Medical Research Council-Arthritis UK Centre of Excellence for Musculoskeletal Ageing Research, University of Liverpool, L69 3GA, UK.
University of Abertay, Dundee, Scotland, UK.
Clin Nutr. 2017 Dec;36(6):1716-1719. doi: 10.1016/j.clnu.2016.11.012. Epub 2016 Nov 25.
Ageing and type 2 diabetes mellitus (T2DM) are risk factors for skeletal muscle loss.

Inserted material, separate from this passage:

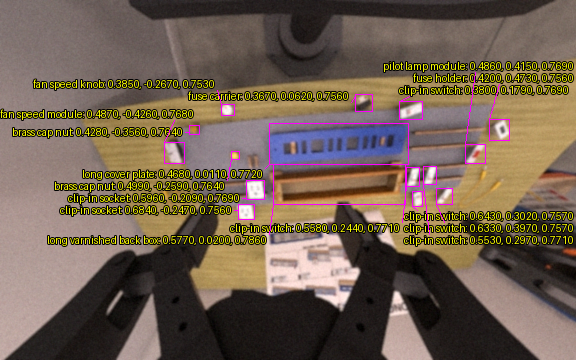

We investigated whether anabolic resistance to feeding might underlie accelerated muscle loss in older people with T2DM and whether dysregulated mTOR signalling was implicated.
8 obese men with T2DM, and 12 age-matched controls were studied (age 68 ± 3 vs. 68±6 y; BMI: 30 ± 2 vs. 27 ± 5 kg m).
Body composition was measured by dual-X-ray absorptiometry. Insulin and glucose were clamped at post-absorptive concentrations (13 ± 2 vs. 9 ± 3 mU l; 7.4 ± 1.9 vs. 4.6 ± 0.4 mmol l; T2DM vs. controls). Fractional synthetic rates (FSR) of myofibrillar and sarcoplasmic proteins were measured as the rate of incorporation of [C] leucine during a primed, constant infusion of [1-C] α-ketoisocaproic acid, 3 h after 10 or 20 g of essential amino acids (EAA) were orally administered. Protein expression of total and phosphorylated mTOR signalling proteins was determined by Western blot analysis.
Despite a significantly lower appendicular lean mass index and a greater fat mass index in T2DM vs. controls, basal myofibrillar and sarcoplasmic and post-prandial myofibrillar FSR were similar. After 20 g EAA, stimulation of sarcoplasmic FSR was slightly blunted in T2DM patients. Furthermore, feeding 20 g EAA increased phosphorylation of mTOR, p70 and 4E-BP1 by 60-100% in controls with no response observed in T2DM.
There was clear dissociation between changes in mTOR signalling versus changes in protein synthesis rates. However, the intact anabolic response of myofibrillar FSR to feeding in both groups suggests anabolic resistance may not explain accelerated muscle loss in T2DM.
衰老和 2 型糖尿病(T2DM)是骨骼肌丢失的危险因素。我们研究了在患有 T2DM 的老年人中,摄食性合成代谢抵抗是否是肌肉丢失加速的原因,以及是否涉及 mTOR 信号的失调。
8 名肥胖的 T2DM 男性和 12 名年龄匹配的对照者(年龄 68 ± 3 岁比 68 ± 6 岁;BMI:30 ± 2 千克/米比 27 ± 5 千克/米)。
通过双 X 射线吸收法测量身体成分。胰岛素和葡萄糖在吸收后浓度下被钳夹(13 ± 2 毫单位/升比 9 ± 3 毫单位/升;7.4 ± 1.9 毫摩尔/升比 4.6 ± 0.4 毫摩尔/升;T2DM 比对照组)。在口服 10 或 20 克必需氨基酸(EAA)后 3 小时,通过 [1-C]α-酮异己酸的脉冲持续输注,测量肌原纤维和肌浆蛋白的分数合成率(FSR)作为掺入的速率。用 Western blot 分析测定总 mTOR 信号蛋白和磷酸化 mTOR 信号蛋白的表达。
尽管 T2DM 患者的四肢瘦体重指数明显较低,脂肪质量指数较高,但基础肌原纤维和肌浆和餐后肌原纤维 FSR 相似。在给予 20 克 EAA 后,T2DM 患者的肌浆 FSR 刺激略有减弱。此外,在对照组中,20 克 EAA 喂养增加了 mTOR、p70 和 4E-BP1 的磷酸化,增加了 60-100%,而在 T2DM 中没有观察到反应。
mTOR 信号的变化与蛋白质合成率的变化之间存在明显的分离。然而,两组肌原纤维 FSR 对喂养的合成代谢反应完整,表明合成代谢抵抗可能不能解释 T2DM 中肌肉丢失的加速。